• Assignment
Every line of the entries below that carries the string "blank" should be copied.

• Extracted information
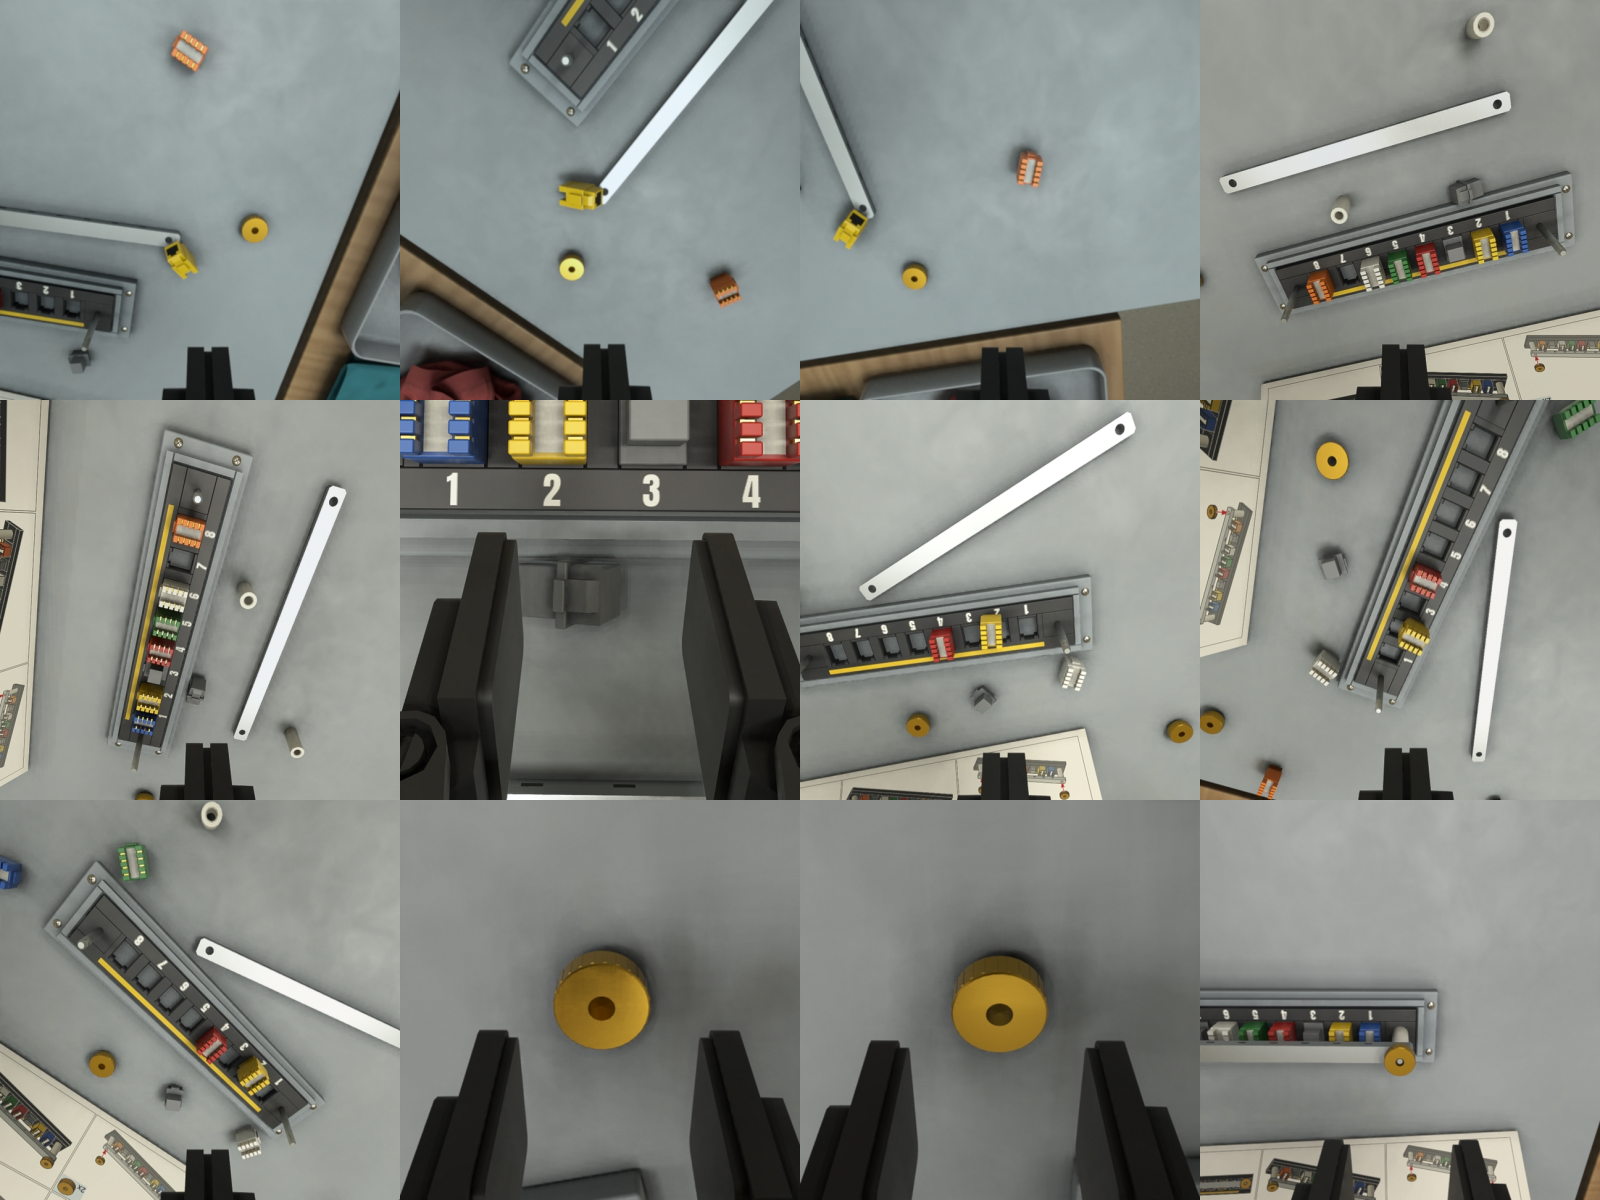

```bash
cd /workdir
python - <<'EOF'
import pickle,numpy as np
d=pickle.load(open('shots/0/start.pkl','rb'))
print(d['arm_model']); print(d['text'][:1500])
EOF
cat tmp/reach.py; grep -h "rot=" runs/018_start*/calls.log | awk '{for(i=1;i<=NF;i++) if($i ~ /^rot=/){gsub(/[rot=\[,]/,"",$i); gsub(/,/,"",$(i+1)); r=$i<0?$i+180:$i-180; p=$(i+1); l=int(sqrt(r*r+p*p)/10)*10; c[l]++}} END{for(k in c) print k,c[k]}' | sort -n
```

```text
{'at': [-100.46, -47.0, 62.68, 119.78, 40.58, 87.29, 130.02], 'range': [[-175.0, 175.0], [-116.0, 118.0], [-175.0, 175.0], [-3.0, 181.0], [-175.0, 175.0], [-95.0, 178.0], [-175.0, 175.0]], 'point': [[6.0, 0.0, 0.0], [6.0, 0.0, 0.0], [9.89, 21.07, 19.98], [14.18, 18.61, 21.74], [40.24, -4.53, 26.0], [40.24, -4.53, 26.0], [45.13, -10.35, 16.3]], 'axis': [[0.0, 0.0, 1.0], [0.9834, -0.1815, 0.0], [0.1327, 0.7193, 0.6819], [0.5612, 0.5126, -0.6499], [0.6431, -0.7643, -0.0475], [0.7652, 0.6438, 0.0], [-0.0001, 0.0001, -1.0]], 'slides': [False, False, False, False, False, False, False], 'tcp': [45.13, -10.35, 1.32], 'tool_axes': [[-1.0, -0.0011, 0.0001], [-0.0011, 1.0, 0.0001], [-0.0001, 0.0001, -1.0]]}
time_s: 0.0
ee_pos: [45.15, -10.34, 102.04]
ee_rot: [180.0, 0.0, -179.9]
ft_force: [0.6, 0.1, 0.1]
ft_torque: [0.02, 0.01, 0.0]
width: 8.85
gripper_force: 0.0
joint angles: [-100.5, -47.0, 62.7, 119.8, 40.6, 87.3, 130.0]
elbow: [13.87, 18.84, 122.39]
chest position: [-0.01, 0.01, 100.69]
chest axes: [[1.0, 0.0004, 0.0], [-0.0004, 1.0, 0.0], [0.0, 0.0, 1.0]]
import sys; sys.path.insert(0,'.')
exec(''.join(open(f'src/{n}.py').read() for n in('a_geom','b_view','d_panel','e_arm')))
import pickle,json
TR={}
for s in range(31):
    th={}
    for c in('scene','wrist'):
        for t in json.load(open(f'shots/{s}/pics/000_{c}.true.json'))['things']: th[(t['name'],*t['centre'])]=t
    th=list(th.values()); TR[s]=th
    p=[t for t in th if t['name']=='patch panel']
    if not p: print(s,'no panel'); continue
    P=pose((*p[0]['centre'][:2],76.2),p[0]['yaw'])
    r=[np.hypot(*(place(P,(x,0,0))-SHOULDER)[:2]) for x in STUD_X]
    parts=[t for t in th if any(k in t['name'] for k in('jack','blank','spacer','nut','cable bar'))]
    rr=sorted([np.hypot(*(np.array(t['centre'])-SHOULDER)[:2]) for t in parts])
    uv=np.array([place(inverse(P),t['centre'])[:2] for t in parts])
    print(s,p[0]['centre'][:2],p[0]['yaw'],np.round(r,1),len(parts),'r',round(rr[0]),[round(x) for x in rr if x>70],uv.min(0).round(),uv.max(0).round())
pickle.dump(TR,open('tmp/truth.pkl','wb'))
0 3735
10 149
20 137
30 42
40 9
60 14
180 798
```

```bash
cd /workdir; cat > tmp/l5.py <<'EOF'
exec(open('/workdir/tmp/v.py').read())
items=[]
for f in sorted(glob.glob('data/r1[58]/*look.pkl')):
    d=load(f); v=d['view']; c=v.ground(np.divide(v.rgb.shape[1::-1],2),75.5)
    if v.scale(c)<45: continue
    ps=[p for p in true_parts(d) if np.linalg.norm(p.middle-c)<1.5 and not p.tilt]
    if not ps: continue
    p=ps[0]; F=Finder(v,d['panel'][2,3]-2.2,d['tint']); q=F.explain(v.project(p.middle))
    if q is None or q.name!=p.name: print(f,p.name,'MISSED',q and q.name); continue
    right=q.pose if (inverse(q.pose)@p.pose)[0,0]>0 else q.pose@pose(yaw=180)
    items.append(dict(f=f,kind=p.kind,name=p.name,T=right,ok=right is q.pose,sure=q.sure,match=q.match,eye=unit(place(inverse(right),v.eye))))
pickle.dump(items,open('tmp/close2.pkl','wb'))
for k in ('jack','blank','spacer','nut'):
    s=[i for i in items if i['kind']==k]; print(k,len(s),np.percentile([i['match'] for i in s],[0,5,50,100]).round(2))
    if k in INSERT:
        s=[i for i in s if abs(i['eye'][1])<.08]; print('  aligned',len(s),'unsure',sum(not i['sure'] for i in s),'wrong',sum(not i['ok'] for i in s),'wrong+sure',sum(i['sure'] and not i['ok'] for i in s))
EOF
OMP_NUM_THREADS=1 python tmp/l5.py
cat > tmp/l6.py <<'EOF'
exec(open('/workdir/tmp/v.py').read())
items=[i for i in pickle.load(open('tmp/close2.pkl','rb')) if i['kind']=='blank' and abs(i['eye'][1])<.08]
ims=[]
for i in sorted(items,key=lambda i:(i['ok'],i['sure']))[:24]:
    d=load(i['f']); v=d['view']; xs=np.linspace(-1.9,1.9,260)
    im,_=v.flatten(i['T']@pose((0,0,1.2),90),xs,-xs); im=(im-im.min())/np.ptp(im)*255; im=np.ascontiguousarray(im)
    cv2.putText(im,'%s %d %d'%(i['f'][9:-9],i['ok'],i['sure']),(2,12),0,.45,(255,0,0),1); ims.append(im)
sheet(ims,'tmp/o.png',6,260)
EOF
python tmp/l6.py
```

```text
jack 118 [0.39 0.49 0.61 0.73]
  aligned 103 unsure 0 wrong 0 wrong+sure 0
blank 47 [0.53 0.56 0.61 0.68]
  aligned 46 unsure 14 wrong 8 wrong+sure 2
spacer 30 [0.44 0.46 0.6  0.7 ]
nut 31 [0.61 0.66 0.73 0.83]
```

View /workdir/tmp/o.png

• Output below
    parts=[t for t in th if any(k in t['name'] for k in('jack','blank','spacer','nut','cable bar'))]
for k in ('jack','blank','spacer','nut'):
items=[i for i in pickle.load(open('tmp/close2.pkl','rb')) if i['kind']=='blank' and abs(i['eye'][1])<.08]
blank 47 [0.53 0.56 0.61 0.68]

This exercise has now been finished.